Teens don't always turn to their parents when they are having problems so it can be hard to know what's really going on. But experts reveal which five behaviors parents should pay attention to.

By Beth Ann Mayer
Photo illustration by Sarina Finkelstein; Tetra Images/Getty Images (1)

When raising teenagers, it can often feel like the only constant is change. One day, they want to go shopping with you, the next they don't want to be seen together.

It can be tough to differentiate between typical behavior and red flags to look out for when parenting during this age. It's also a slippery slope—parents don't want to overreact, but statistics show anxiety and suicide rates are rising among children and teenagers.

"Adolescence is such a complex period of development, so it's very hard to ascertain when the issue is problematic," says Dana Dorfman, Ph.D., who has counseled parents and children for more than 25 years. "It is a judgment call on the parent's part."

Knowing red flags to look out for when parenting teens—and what they could mean—can help parents provide guidance and take appropriate actions.

Change in Sleep Patterns

Teenagers' sleep patterns often differ from adults. Blame an altered circadian rhythm. "They naturally want to stay up later at night and sleep later during the day," says Dr. Dorfman. But if they are sleeping drastically more or less for several weeks, it could be a sign of issues including depression, anxiety, insomnia, and substance abuse.

Loss of Interest in Favorite Activities

A good student may struggle in a class, and it's normal for a child to want to switch from say, soccer to drama club. But watch out for children who become more withdrawn or start cutting school. It could be a sign of several issues, including depression, anxiety, suicidality, bipolar disorder, bullying, or undiagnosed ADD. "Sometimes, kids are able to compensate academically for attention or focus issues in the earlier years," says Dr. Dorfman. "As the work becomes more rigorous or demanding, the ADD interferes."

Substance Use

If a parent finds pills or smells alcohol on a teen’s breath, the child likely used a substance. Determining whether or not the child is addicted takes more observation and a conversation. "Kids try stuff, but if you notice they are doing this frequently, that is a dangerous sign," says Janice Morgan, a mental health awareness and substance abuse recovery advocate whose memoir Suspended Sentence details her child's struggle with bipolar disorder and addiction.

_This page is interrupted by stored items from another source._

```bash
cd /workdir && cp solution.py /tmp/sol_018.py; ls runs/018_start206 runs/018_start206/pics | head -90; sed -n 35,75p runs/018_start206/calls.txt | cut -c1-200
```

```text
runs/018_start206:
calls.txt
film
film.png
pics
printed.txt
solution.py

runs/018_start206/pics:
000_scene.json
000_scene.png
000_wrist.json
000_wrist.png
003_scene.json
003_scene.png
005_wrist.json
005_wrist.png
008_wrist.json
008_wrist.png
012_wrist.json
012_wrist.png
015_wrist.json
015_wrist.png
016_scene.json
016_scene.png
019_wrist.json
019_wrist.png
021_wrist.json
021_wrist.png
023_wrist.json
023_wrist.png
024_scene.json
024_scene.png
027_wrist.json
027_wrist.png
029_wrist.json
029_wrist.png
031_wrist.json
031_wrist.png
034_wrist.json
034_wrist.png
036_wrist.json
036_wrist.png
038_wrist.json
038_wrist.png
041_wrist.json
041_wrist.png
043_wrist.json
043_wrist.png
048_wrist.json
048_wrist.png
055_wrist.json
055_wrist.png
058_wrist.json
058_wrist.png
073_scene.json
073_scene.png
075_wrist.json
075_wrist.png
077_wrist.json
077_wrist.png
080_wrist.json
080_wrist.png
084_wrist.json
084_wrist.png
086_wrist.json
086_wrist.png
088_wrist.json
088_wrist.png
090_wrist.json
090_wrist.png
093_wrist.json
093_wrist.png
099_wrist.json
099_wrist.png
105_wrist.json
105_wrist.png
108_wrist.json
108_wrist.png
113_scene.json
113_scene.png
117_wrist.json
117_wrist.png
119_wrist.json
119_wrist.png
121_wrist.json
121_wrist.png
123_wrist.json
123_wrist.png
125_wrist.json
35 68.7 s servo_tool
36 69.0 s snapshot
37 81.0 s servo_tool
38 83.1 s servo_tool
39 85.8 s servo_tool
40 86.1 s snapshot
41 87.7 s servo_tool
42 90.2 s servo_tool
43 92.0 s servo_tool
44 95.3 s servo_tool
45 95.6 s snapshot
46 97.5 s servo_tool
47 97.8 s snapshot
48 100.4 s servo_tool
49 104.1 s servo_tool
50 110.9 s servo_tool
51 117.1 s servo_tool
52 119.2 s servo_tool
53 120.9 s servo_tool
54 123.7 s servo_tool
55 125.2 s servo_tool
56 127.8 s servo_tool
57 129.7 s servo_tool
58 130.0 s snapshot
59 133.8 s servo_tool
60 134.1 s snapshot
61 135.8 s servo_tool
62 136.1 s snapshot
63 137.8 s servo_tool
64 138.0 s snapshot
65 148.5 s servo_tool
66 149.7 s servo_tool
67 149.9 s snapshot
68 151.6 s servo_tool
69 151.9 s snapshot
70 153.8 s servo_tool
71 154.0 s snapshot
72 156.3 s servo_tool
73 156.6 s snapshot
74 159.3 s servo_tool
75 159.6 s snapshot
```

Cuts or Frequent Pulling of Hair and Eyelashes

Teens who are self-harming will often go to great lengths to hide their behavior, including wearing long-sleeved clothes in warm weather to cover up cuts. Dr. Dorfman notes it's common to confuse this behavior with suicidality. "Those are not necessarily suicidal behavior—they can be—it's more that there are mood regulation issues that are interfering," she says.

Anger Issues

Anger is expected from time to time, but it's problematic if it turns violent in any way. "Everyone gets angry, but most people learn you can control that," says Morgan. "People who have really strong impulses find it difficult." Anger management groups may be useful. A pediatrician or behavioral health center can provide a recommendation.

What to Do if You Notice These Flags

Talk to Them Rationally

First, do not go on the attack. "Accusatory behavior is only going to put a teen on the defensive," says Dr. Dorfman. "Take the angle that, 'I'm concerned. This is indicative to me you must be in some kind of pain.'"

Then, listen to them. "You want to understand their perceptions," says Morgan. "With that information, you have a clearer picture. You already know what your expectations are, but you don't know what their world looks like until you ask them."

For example, a child might say he smoked because it relaxes him, which can help a parent suggest healthier stress-relief methods or find a therapist.

This is not the same as enabling. After a child crosses a boundary, a parent may impose a consequence, such as grounding, or establish more oversight, like calling other parents to ensure they will be home before allowing the teen to visit.

Enlist Help From Other Adults in Their Life

If a teen doesn't open up to a parent (that's totally normal), other adults in their life, such as coaches, may be helpful. It can be a difficult situation to navigate since the other adult may want to keep a trusting relationship with the teen while also helping the parent.

"As a general rule, you can say, 'You don't necessarily have to tell me the intimate details of what gets revealed. The only thing that you need to tell me is if you are at risk of hurting yourself or someone else,'" says Dr. Dorfman.

Find a Professional

If the situation doesn't improve, Dr. Dorfman and Morgan both recommend finding a licensed therapist. Parents should do this immediately if teens appear to be at risk for harming themselves or others. Stress that the therapist is there to help if a teen is hesitant.

"You want them to feel more comfortable," says Dr. Dorfman. "The sooner you can understand what is going on, the sooner you can prevent something from worsening."